I have written many times here about my initial foray into real estate investing. In my three part series Working Millennials: Rent or Buy Real Estate? (read Part I, Part II and Part III), I encouraged young people to “buy a multi-family type property. It can be a two-family, four-family, you can live in the basement of a brownstone. It doesn’t matter as long as you get in the game. You will unlock the creativity I know you possess. You will beat inertia—a most horrible foe.”
I want young people to become owners. Ownership is key to the idea of becoming a long-term investor. But of course that’s not easy for everyone. CNBC reports today that home ownership rates have dropped to their lowest levels since 1965, and it’s because Millennials aren’t buying.
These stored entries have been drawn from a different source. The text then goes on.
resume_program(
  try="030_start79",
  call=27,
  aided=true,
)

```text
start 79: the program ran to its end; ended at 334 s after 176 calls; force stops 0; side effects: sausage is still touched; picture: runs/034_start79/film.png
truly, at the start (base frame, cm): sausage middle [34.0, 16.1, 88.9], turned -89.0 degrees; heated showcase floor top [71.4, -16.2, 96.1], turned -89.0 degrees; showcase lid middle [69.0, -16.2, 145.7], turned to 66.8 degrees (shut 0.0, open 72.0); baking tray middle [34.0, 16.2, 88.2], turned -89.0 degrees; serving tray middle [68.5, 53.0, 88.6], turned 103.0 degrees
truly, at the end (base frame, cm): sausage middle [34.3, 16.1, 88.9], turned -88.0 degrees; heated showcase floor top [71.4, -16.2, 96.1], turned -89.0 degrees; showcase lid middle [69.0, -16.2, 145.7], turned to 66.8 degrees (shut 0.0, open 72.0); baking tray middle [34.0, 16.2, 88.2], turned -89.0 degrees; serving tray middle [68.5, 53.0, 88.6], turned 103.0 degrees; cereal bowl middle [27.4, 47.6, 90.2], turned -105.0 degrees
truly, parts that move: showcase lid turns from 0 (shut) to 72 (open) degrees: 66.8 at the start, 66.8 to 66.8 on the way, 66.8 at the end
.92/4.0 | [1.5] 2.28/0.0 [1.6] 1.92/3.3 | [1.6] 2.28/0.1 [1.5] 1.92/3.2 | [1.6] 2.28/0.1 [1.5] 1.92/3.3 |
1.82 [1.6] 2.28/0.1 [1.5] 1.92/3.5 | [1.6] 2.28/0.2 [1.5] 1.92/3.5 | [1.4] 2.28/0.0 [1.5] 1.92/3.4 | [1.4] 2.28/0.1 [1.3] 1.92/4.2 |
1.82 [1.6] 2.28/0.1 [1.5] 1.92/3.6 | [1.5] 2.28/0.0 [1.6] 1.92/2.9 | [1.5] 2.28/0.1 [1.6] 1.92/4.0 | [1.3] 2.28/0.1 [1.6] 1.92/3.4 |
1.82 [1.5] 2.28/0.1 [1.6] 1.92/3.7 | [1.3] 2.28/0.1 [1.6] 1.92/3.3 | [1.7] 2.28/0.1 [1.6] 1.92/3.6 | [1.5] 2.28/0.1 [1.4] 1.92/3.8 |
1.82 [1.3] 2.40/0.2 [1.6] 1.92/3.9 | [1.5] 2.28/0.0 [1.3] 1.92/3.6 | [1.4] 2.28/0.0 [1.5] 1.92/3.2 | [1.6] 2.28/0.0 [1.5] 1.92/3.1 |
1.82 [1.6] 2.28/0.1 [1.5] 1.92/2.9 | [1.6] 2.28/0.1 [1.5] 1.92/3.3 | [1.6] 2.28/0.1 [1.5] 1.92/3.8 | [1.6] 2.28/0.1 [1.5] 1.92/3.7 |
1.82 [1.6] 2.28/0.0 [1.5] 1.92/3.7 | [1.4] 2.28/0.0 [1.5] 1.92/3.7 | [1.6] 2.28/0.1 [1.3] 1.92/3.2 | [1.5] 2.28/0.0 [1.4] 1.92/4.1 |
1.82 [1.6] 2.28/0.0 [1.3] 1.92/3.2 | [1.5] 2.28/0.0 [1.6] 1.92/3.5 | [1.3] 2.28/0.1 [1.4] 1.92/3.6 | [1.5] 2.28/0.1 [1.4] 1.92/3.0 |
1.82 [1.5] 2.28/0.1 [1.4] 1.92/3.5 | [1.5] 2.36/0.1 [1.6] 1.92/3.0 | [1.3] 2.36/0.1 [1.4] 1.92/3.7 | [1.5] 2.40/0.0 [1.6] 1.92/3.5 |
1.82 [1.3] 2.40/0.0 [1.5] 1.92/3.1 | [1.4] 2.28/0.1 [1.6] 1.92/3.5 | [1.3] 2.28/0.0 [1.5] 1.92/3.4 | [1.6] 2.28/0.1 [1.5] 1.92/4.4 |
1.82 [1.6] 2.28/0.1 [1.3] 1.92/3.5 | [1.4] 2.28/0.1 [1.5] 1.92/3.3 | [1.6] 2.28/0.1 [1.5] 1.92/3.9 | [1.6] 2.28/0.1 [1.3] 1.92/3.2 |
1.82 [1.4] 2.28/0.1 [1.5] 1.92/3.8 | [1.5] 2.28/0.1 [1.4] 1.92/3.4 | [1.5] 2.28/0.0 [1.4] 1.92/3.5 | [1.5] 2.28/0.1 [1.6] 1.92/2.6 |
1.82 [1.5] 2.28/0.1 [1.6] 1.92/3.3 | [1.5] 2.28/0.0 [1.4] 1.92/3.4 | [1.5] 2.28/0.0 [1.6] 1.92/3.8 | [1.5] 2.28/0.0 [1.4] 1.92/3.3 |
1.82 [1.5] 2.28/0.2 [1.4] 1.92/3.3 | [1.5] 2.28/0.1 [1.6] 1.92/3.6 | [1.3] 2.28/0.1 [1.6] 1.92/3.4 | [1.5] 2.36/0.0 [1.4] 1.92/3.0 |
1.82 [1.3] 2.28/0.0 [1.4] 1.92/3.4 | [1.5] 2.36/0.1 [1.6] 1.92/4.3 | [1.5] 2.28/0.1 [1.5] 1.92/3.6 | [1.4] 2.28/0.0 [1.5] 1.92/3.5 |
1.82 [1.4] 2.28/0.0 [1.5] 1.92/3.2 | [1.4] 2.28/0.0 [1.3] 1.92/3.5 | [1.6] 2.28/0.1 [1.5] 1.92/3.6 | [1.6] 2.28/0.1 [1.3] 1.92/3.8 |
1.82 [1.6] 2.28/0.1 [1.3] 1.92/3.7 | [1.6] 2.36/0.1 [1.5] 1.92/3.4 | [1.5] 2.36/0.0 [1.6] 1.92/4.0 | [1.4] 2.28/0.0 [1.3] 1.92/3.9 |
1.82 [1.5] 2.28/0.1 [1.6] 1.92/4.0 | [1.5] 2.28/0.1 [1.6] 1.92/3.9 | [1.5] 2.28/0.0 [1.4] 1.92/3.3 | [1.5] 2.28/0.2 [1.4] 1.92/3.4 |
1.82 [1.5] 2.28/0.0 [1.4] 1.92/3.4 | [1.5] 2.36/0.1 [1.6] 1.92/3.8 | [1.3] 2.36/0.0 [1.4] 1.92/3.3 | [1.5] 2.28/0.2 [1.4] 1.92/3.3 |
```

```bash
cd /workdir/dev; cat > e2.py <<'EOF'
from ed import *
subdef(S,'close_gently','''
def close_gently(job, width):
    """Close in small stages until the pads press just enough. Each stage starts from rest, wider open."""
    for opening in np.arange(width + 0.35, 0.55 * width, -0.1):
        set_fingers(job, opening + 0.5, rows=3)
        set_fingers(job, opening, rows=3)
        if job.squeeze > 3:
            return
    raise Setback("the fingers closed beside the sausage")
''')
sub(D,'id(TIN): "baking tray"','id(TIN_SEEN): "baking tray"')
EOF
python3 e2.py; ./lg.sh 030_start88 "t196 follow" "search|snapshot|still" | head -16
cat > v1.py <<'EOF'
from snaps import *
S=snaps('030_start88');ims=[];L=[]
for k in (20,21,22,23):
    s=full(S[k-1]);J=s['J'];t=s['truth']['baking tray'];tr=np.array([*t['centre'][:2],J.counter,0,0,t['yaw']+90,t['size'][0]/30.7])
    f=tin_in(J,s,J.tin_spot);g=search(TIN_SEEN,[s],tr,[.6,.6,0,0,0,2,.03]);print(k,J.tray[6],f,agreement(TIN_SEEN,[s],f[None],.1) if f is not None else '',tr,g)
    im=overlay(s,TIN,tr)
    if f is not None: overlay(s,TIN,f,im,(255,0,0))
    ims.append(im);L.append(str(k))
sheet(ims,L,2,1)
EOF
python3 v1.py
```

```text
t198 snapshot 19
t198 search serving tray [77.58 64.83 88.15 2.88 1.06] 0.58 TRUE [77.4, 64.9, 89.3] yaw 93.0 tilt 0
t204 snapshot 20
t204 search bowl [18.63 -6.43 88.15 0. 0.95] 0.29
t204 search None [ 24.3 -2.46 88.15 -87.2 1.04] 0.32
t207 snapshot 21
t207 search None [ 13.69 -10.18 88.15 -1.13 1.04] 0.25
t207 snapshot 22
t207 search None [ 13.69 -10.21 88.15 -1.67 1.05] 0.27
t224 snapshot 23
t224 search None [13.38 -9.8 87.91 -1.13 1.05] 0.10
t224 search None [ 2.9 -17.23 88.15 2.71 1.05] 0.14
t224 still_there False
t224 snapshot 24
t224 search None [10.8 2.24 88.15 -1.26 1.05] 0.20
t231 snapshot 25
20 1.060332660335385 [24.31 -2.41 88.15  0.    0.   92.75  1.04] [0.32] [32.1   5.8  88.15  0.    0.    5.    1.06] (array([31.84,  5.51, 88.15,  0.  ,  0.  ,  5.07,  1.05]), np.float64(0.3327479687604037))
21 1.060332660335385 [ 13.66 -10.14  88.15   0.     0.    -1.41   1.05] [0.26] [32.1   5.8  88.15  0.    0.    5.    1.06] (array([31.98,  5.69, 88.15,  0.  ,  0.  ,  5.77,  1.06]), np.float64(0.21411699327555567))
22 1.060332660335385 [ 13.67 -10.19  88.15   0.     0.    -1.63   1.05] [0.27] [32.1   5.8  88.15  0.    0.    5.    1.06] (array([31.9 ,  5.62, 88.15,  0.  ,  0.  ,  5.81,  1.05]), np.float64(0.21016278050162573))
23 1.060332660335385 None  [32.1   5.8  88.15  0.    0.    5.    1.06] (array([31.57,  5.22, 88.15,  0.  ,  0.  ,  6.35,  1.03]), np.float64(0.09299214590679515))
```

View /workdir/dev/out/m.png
Diana Olick writes at CNBC:
After rising just over a decade ago to its highest level ever, the nation’s homeownership rate fell to match its all-time low and could drop even further in the months to come.
In the second quarter of this year, the rate fell to 62.9 percent, not seasonally adjusted, which is the same as it was in 1965, when the U.S. Census started tracking the metric. During the epic housing boom in the mid-2000s, the rate soared as high as 69.2 percent. That was when politicians touted the so-called “ownership society.”
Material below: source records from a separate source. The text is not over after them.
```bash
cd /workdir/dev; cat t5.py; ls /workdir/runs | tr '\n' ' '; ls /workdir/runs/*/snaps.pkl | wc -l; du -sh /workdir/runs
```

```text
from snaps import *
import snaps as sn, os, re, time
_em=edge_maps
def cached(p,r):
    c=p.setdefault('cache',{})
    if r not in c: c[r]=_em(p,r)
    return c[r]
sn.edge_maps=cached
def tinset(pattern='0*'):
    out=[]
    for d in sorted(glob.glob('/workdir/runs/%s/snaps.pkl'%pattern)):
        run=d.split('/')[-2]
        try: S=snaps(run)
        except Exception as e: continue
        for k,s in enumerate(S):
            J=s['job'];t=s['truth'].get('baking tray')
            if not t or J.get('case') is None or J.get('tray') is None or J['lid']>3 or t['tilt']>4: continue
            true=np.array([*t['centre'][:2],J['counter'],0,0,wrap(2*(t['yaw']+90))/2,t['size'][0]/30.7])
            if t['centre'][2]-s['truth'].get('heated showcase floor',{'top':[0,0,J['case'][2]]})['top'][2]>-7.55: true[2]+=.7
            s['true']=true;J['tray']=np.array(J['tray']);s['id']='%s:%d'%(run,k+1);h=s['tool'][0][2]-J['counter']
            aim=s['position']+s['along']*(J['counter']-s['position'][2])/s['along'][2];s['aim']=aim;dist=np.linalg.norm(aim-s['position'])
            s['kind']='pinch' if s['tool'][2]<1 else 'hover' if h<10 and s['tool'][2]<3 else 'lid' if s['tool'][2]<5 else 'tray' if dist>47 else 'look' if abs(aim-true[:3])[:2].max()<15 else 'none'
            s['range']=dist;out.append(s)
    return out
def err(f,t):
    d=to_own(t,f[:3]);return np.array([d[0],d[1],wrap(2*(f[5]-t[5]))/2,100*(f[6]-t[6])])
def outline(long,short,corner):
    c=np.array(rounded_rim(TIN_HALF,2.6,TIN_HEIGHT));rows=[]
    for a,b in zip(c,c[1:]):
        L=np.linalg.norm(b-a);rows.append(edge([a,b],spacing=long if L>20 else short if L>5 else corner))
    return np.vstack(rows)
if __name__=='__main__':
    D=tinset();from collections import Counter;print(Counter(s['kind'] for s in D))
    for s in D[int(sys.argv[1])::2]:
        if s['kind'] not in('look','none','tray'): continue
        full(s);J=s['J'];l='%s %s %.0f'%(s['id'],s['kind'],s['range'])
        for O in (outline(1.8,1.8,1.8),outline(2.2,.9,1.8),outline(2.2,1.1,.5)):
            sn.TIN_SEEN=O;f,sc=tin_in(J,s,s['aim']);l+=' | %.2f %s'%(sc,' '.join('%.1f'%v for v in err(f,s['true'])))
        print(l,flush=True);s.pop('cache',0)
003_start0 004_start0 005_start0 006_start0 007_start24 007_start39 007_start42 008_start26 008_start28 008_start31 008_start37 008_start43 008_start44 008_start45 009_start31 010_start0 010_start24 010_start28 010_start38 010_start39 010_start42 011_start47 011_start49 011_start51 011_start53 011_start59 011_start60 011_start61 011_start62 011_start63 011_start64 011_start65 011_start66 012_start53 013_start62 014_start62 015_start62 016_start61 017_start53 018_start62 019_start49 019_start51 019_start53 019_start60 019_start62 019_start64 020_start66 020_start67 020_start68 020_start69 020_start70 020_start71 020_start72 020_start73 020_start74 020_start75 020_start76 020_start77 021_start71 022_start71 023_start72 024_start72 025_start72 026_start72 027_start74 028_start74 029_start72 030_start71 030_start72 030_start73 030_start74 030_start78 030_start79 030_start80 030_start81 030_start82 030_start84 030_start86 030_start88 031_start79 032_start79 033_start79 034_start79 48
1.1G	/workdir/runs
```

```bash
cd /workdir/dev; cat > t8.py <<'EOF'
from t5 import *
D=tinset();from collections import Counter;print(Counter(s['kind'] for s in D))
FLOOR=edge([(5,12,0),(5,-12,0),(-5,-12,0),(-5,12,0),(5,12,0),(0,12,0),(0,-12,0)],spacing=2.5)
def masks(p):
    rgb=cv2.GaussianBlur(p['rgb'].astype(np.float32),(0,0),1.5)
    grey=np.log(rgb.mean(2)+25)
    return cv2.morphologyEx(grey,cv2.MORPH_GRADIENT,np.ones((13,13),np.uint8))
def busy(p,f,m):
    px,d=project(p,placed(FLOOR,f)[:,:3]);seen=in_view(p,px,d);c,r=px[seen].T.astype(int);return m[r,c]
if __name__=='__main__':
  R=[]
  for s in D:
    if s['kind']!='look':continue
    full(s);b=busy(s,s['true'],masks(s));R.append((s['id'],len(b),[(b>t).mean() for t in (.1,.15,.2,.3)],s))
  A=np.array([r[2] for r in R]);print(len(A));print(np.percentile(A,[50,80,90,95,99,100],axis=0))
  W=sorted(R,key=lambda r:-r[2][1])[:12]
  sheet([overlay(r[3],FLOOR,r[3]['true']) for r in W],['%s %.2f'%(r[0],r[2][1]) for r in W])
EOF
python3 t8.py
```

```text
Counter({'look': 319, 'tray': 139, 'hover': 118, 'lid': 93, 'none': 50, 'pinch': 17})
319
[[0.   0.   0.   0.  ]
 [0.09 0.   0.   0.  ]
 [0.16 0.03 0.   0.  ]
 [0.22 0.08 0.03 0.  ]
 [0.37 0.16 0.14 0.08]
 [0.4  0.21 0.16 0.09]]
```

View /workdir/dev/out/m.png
The drop in homeownership is largely due to a delay in homebuying by the millennials, who have the lowest ownership rate of their age group in history.
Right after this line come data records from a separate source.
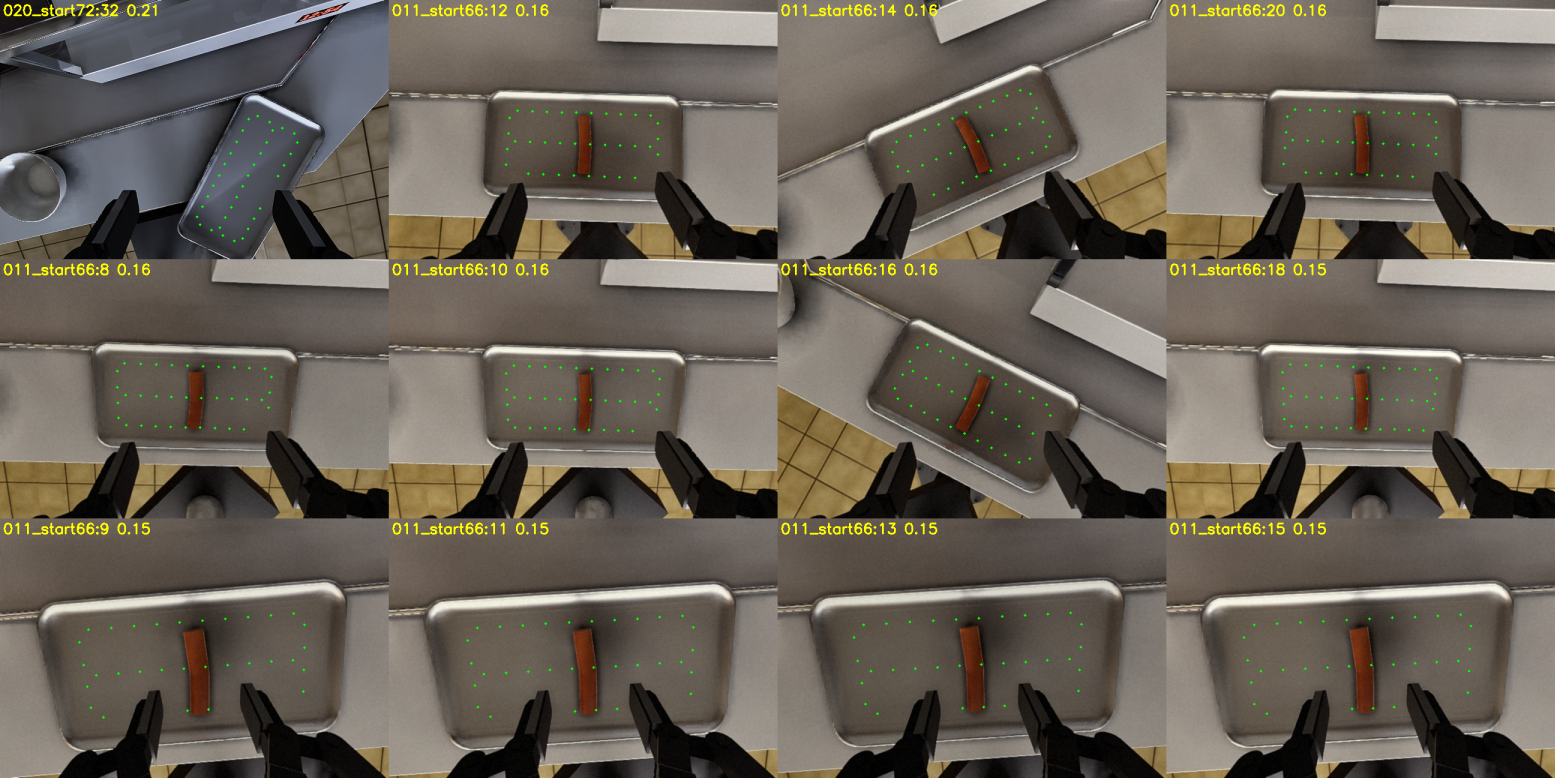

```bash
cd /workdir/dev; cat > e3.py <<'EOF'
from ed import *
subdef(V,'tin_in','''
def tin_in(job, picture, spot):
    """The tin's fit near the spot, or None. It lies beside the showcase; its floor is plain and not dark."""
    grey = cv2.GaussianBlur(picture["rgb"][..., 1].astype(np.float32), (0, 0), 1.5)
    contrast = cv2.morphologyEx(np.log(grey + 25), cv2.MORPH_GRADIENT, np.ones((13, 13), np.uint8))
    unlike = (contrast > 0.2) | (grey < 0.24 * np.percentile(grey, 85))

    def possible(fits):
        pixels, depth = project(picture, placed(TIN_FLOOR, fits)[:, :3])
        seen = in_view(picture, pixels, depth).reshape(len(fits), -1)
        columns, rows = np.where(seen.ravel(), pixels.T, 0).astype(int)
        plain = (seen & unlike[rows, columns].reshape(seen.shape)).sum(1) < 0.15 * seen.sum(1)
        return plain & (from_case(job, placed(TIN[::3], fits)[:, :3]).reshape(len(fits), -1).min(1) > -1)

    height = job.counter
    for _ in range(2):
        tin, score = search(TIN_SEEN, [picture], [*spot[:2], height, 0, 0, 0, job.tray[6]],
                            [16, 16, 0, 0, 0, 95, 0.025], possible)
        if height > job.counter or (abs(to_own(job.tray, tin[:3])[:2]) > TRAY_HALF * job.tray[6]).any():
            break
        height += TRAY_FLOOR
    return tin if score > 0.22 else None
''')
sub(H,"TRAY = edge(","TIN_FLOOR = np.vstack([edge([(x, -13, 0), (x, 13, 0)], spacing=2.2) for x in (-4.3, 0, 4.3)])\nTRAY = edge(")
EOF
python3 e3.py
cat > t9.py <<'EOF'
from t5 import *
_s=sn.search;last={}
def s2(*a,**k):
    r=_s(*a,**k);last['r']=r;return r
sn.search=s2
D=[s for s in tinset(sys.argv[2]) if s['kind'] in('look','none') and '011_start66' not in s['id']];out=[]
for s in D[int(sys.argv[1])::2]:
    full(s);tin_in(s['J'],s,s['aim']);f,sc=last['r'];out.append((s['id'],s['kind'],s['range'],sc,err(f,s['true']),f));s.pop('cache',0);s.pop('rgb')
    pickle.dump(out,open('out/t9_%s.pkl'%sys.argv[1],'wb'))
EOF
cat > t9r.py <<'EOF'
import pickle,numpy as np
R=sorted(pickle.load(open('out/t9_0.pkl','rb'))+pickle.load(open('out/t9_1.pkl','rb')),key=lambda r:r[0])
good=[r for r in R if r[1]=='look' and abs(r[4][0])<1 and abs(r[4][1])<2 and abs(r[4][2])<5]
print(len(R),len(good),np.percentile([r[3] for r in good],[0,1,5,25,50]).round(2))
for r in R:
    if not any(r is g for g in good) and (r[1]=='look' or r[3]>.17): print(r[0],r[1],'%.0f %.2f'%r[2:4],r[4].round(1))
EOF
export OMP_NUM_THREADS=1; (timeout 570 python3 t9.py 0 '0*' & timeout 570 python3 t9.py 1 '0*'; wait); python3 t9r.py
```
Many Millennials are burdened by the weight of massive student loans, and have faced a job market that has been particularly harsh on entry-level job seekers for the last 8 years or so. But if you can work hard now you can take advantage of one of the best rental markets in decades. According to Zillow in 15 major markets, “rents among the cheapest apartments are outpacing the growth of the entire rental market.” So hustle, get creative and get in the game.